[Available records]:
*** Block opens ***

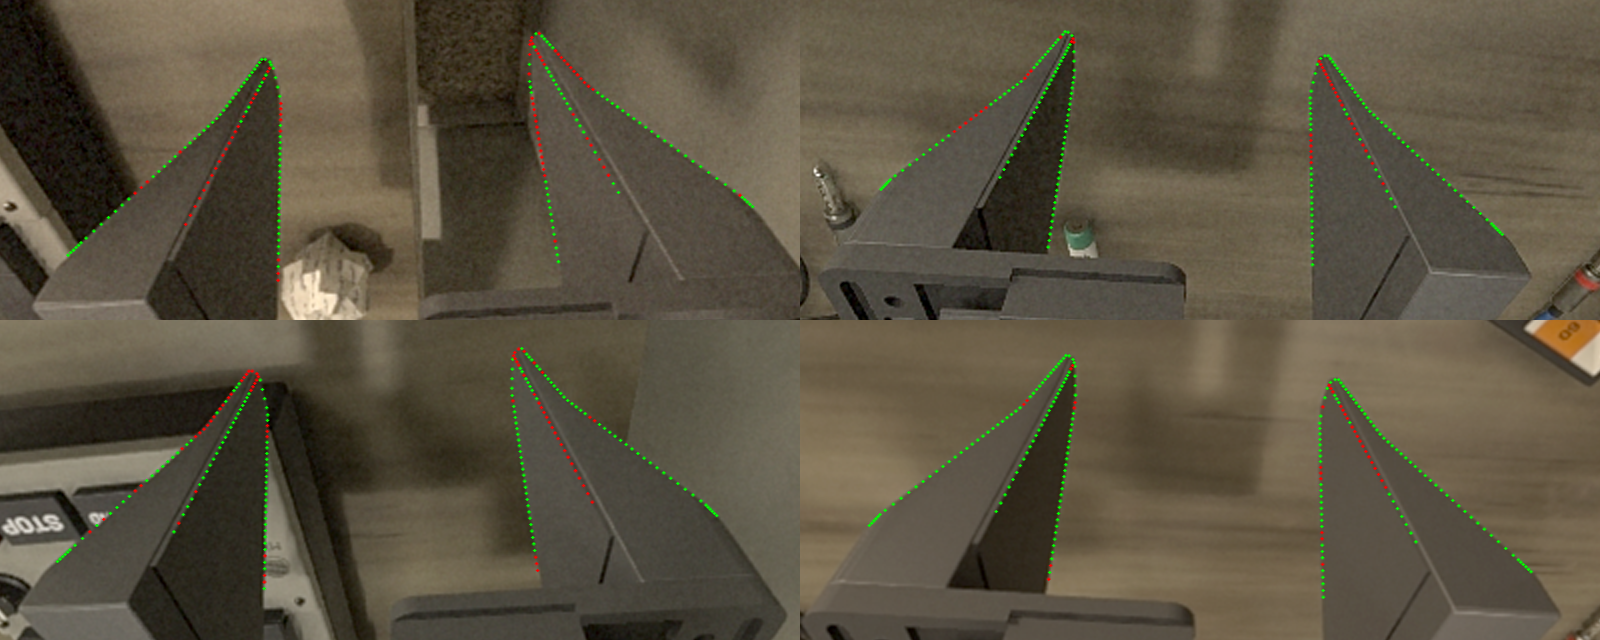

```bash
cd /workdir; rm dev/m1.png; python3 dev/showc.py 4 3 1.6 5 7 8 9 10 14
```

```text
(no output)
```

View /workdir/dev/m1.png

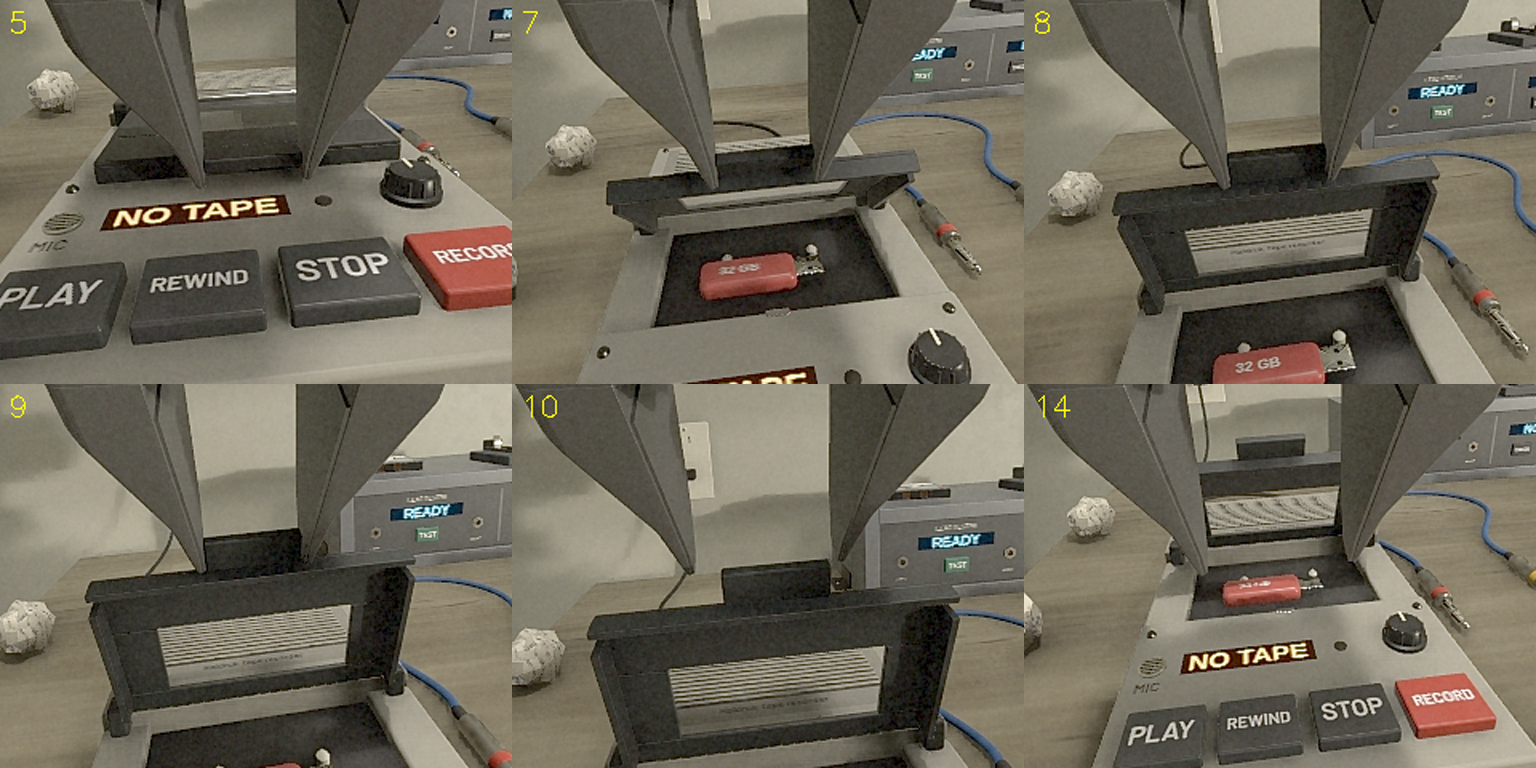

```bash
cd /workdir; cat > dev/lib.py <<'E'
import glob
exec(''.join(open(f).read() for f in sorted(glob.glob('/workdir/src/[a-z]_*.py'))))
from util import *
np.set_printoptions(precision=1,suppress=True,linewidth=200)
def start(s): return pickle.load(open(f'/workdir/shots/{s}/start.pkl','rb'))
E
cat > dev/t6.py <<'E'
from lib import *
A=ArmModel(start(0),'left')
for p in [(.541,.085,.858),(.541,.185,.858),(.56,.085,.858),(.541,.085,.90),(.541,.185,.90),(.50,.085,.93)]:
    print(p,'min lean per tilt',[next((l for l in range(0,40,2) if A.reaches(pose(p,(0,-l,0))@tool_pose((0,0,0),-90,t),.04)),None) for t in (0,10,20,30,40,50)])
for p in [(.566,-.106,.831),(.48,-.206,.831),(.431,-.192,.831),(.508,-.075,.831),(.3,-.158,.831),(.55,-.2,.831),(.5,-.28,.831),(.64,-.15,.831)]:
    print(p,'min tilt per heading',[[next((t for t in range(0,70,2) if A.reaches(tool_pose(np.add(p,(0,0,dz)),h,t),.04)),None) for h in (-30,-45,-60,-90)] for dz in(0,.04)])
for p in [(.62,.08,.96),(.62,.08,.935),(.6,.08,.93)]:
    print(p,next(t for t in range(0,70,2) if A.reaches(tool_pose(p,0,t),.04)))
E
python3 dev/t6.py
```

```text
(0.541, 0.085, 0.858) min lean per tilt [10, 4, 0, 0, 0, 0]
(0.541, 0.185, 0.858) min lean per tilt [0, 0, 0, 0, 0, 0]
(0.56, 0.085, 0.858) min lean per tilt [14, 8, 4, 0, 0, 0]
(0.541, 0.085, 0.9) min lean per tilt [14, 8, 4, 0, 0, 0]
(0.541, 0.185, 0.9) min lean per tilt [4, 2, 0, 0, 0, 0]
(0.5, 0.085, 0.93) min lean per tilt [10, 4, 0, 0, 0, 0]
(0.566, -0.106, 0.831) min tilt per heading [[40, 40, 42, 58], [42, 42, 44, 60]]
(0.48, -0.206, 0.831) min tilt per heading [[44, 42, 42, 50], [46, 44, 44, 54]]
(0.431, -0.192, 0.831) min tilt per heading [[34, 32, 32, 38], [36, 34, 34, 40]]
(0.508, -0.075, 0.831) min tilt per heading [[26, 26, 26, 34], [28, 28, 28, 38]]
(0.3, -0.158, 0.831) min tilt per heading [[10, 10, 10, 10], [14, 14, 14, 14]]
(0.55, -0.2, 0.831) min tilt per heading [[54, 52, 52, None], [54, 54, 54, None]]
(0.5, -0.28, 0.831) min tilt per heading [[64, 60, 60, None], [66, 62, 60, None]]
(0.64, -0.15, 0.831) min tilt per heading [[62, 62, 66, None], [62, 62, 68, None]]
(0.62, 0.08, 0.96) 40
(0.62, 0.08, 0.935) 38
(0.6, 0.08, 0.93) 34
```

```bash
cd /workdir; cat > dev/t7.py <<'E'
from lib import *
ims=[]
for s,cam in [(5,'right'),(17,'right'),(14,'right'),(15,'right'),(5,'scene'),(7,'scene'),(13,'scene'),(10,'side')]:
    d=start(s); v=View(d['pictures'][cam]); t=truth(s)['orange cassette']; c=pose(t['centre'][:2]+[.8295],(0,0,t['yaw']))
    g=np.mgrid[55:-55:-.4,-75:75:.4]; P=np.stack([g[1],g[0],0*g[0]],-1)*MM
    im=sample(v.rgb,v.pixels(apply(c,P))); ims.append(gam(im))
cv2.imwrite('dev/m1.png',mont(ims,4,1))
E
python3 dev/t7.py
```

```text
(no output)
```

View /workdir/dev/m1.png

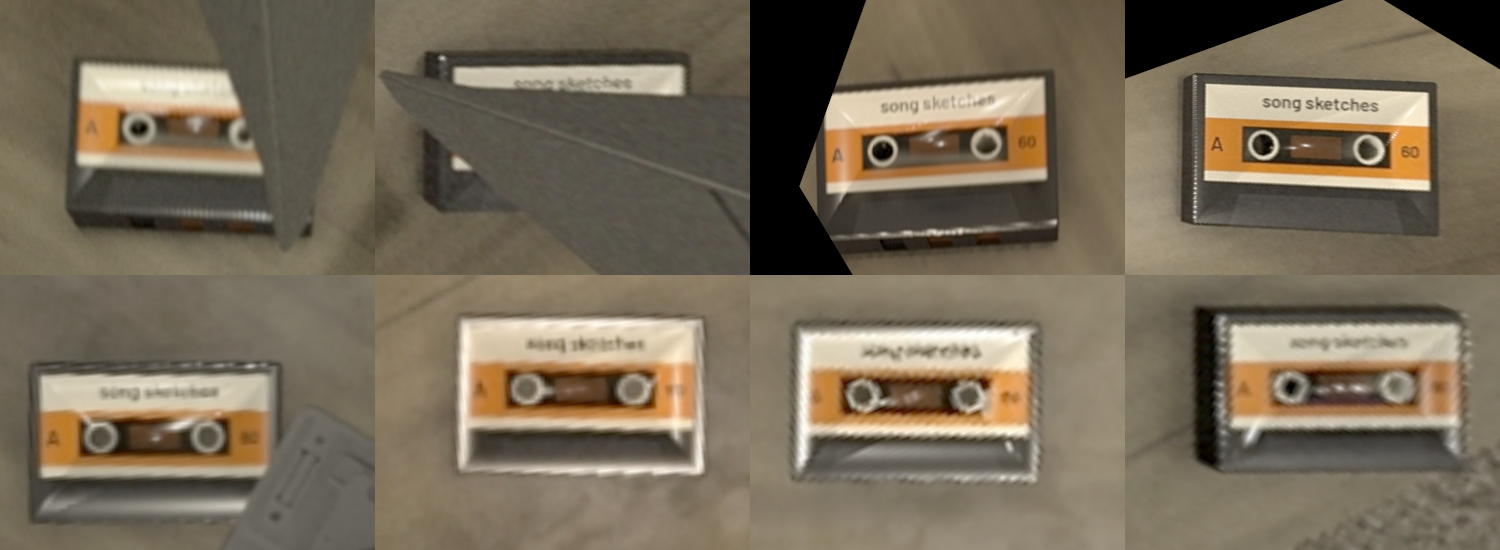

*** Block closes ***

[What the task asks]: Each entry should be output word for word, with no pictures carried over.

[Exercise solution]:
```bash
cd /workdir; rm dev/m1.png; python3 dev/showc.py 4 3 1.6 5 7 8 9 10 14
```

```text
(no output)
```

View /workdir/dev/m1.png


```bash
cd /workdir; cat > dev/lib.py <<'E'
import glob
exec(''.join(open(f).read() for f in sorted(glob.glob('/workdir/src/[a-z]_*.py'))))
from util import *
np.set_printoptions(precision=1,suppress=True,linewidth=200)
def start(s): return pickle.load(open(f'/workdir/shots/{s}/start.pkl','rb'))
E
cat > dev/t6.py <<'E'
from lib import *
A=ArmModel(start(0),'left')
for p in [(.541,.085,.858),(.541,.185,.858),(.56,.085,.858),(.541,.085,.90),(.541,.185,.90),(.50,.085,.93)]:
    print(p,'min lean per tilt',[next((l for l in range(0,40,2) if A.reaches(pose(p,(0,-l,0))@tool_pose((0,0,0),-90,t),.04)),None) for t in (0,10,20,30,40,50)])
for p in [(.566,-.106,.831),(.48,-.206,.831),(.431,-.192,.831),(.508,-.075,.831),(.3,-.158,.831),(.55,-.2,.831),(.5,-.28,.831),(.64,-.15,.831)]:
    print(p,'min tilt per heading',[[next((t for t in range(0,70,2) if A.reaches(tool_pose(np.add(p,(0,0,dz)),h,t),.04)),None) for h in (-30,-45,-60,-90)] for dz in(0,.04)])
for p in [(.62,.08,.96),(.62,.08,.935),(.6,.08,.93)]:
    print(p,next(t for t in range(0,70,2) if A.reaches(tool_pose(p,0,t),.04)))
E
python3 dev/t6.py
```

```text
(0.541, 0.085, 0.858) min lean per tilt [10, 4, 0, 0, 0, 0]
(0.541, 0.185, 0.858) min lean per tilt [0, 0, 0, 0, 0, 0]
(0.56, 0.085, 0.858) min lean per tilt [14, 8, 4, 0, 0, 0]
(0.541, 0.085, 0.9) min lean per tilt [14, 8, 4, 0, 0, 0]
(0.541, 0.185, 0.9) min lean per tilt [4, 2, 0, 0, 0, 0]
(0.5, 0.085, 0.93) min lean per tilt [10, 4, 0, 0, 0, 0]
(0.566, -0.106, 0.831) min tilt per heading [[40, 40, 42, 58], [42, 42, 44, 60]]
(0.48, -0.206, 0.831) min tilt per heading [[44, 42, 42, 50], [46, 44, 44, 54]]
(0.431, -0.192, 0.831) min tilt per heading [[34, 32, 32, 38], [36, 34, 34, 40]]
(0.508, -0.075, 0.831) min tilt per heading [[26, 26, 26, 34], [28, 28, 28, 38]]
(0.3, -0.158, 0.831) min tilt per heading [[10, 10, 10, 10], [14, 14, 14, 14]]
(0.55, -0.2, 0.831) min tilt per heading [[54, 52, 52, None], [54, 54, 54, None]]
(0.5, -0.28, 0.831) min tilt per heading [[64, 60, 60, None], [66, 62, 60, None]]
(0.64, -0.15, 0.831) min tilt per heading [[62, 62, 66, None], [62, 62, 68, None]]
(0.62, 0.08, 0.96) 40
(0.62, 0.08, 0.935) 38
(0.6, 0.08, 0.93) 34
```

```bash
cd /workdir; cat > dev/t7.py <<'E'
from lib import *
ims=[]
for s,cam in [(5,'right'),(17,'right'),(14,'right'),(15,'right'),(5,'scene'),(7,'scene'),(13,'scene'),(10,'side')]:
    d=start(s); v=View(d['pictures'][cam]); t=truth(s)['orange cassette']; c=pose(t['centre'][:2]+[.8295],(0,0,t['yaw']))
    g=np.mgrid[55:-55:-.4,-75:75:.4]; P=np.stack([g[1],g[0],0*g[0]],-1)*MM
    im=sample(v.rgb,v.pixels(apply(c,P))); ims.append(gam(im))
cv2.imwrite('dev/m1.png',mont(ims,4,1))
E
python3 dev/t7.py
```

```text
(no output)
```

View /workdir/dev/m1.png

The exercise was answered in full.